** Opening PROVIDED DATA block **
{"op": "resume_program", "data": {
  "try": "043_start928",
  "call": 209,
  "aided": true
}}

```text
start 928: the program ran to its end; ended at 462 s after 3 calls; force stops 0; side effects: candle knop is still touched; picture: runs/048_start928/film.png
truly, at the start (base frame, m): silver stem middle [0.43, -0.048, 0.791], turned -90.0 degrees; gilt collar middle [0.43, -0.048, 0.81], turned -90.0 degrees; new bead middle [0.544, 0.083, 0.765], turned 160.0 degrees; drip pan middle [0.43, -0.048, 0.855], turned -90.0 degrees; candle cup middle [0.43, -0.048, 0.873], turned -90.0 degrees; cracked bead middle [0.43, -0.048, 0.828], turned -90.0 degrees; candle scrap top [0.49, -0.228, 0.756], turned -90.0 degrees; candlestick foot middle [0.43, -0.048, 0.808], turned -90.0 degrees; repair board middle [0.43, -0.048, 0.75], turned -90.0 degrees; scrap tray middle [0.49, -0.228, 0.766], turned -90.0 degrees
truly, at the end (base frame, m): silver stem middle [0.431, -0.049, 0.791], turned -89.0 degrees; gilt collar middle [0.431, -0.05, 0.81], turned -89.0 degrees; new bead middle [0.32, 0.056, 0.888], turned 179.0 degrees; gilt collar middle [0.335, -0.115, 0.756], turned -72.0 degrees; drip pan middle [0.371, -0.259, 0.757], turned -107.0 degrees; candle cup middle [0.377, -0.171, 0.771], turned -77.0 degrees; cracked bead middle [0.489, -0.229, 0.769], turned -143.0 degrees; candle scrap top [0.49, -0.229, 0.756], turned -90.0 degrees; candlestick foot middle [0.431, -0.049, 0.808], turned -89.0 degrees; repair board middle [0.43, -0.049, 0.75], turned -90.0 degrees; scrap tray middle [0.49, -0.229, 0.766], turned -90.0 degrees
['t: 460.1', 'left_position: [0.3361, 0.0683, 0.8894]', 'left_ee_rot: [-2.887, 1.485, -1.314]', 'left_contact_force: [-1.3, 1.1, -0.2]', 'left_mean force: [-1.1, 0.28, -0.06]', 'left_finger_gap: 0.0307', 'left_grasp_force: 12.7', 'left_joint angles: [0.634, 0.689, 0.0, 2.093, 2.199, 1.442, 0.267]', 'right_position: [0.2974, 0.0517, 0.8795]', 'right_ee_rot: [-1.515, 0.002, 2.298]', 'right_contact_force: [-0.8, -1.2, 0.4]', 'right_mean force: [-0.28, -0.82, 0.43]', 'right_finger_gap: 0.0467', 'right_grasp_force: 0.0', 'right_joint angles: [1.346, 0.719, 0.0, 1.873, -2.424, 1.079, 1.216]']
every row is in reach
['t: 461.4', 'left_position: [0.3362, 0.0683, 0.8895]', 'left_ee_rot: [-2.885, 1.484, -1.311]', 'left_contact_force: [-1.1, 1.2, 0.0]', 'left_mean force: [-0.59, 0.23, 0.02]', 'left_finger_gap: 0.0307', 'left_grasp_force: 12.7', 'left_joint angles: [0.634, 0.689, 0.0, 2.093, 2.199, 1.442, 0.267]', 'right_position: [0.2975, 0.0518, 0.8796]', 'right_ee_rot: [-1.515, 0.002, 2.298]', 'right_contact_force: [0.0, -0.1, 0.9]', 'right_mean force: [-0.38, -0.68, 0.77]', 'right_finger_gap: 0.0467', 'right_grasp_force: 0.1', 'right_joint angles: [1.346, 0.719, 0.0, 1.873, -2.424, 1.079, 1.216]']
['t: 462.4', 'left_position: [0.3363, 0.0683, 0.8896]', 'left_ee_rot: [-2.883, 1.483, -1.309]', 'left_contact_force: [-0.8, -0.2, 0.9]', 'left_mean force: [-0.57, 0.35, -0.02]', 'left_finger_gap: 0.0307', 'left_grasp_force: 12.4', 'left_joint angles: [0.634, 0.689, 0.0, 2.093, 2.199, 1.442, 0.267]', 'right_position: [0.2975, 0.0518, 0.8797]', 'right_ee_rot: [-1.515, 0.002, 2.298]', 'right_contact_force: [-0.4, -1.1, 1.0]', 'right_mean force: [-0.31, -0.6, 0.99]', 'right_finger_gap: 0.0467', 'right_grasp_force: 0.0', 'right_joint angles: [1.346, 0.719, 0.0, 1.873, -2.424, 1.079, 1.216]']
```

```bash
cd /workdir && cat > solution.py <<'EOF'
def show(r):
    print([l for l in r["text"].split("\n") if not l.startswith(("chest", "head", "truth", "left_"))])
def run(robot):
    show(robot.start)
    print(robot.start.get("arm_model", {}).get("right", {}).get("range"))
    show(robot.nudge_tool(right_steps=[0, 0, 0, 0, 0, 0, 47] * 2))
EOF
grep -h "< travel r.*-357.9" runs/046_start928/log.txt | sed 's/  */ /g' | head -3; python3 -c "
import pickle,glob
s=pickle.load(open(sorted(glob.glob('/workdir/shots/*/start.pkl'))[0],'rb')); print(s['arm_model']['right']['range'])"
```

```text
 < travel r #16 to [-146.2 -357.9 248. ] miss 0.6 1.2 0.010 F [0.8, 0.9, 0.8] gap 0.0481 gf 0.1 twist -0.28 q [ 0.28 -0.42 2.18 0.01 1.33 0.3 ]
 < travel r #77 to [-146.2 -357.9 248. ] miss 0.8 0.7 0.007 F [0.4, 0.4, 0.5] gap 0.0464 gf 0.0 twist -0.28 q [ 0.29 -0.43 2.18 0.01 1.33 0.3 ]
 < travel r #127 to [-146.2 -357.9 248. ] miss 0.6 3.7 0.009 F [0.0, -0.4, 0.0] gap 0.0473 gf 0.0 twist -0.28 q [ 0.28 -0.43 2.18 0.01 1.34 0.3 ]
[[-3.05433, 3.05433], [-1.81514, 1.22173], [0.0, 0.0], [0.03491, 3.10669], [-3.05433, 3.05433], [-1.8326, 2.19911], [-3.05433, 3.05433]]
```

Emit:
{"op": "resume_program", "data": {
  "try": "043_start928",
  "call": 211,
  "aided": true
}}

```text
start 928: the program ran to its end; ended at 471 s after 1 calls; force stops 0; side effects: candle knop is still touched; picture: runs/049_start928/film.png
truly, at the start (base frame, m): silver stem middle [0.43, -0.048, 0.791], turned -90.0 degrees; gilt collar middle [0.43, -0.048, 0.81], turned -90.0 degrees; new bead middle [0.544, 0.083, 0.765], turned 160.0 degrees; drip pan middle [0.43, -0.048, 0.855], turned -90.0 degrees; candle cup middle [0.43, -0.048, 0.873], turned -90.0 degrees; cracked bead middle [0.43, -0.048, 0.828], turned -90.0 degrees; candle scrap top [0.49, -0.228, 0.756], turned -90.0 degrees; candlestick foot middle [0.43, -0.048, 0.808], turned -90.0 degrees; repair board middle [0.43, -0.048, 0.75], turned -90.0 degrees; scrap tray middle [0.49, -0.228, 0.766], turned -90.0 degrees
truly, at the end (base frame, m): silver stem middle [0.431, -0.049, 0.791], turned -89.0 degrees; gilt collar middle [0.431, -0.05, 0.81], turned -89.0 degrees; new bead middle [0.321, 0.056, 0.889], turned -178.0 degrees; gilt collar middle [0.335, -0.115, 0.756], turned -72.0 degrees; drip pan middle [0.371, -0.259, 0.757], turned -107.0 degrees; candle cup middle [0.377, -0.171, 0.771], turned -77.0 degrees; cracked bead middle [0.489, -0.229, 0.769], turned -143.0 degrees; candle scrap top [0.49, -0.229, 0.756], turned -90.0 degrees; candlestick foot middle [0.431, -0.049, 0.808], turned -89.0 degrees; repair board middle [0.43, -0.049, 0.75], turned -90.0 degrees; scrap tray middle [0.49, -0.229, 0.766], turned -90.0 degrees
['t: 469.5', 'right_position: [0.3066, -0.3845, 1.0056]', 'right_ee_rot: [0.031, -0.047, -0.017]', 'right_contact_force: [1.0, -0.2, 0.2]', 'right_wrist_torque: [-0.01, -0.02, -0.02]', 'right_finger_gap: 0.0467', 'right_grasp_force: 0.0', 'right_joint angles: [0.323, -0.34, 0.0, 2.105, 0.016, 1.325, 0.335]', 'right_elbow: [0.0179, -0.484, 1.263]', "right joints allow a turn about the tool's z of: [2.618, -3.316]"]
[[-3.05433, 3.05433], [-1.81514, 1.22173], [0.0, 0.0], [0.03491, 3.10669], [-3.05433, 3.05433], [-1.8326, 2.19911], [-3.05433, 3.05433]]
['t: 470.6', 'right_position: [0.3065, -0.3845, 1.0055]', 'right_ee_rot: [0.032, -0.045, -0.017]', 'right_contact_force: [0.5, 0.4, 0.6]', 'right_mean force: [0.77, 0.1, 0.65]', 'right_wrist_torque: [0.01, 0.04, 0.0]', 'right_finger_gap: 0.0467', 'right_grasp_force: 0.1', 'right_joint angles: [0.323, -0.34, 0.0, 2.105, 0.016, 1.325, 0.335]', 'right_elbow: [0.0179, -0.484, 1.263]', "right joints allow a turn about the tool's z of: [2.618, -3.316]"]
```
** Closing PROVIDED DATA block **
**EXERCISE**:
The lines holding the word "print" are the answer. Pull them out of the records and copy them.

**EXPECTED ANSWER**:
    print([l for l in r["text"].split("\n") if not l.startswith(("chest", "head", "truth", "left_"))])
    print(robot.start.get("arm_model", {}).get("right", {}).get("range"))
s=pickle.load(open(sorted(glob.glob('/workdir/shots/*/start.pkl'))[0],'rb')); print(s['arm_model']['right']['range'])"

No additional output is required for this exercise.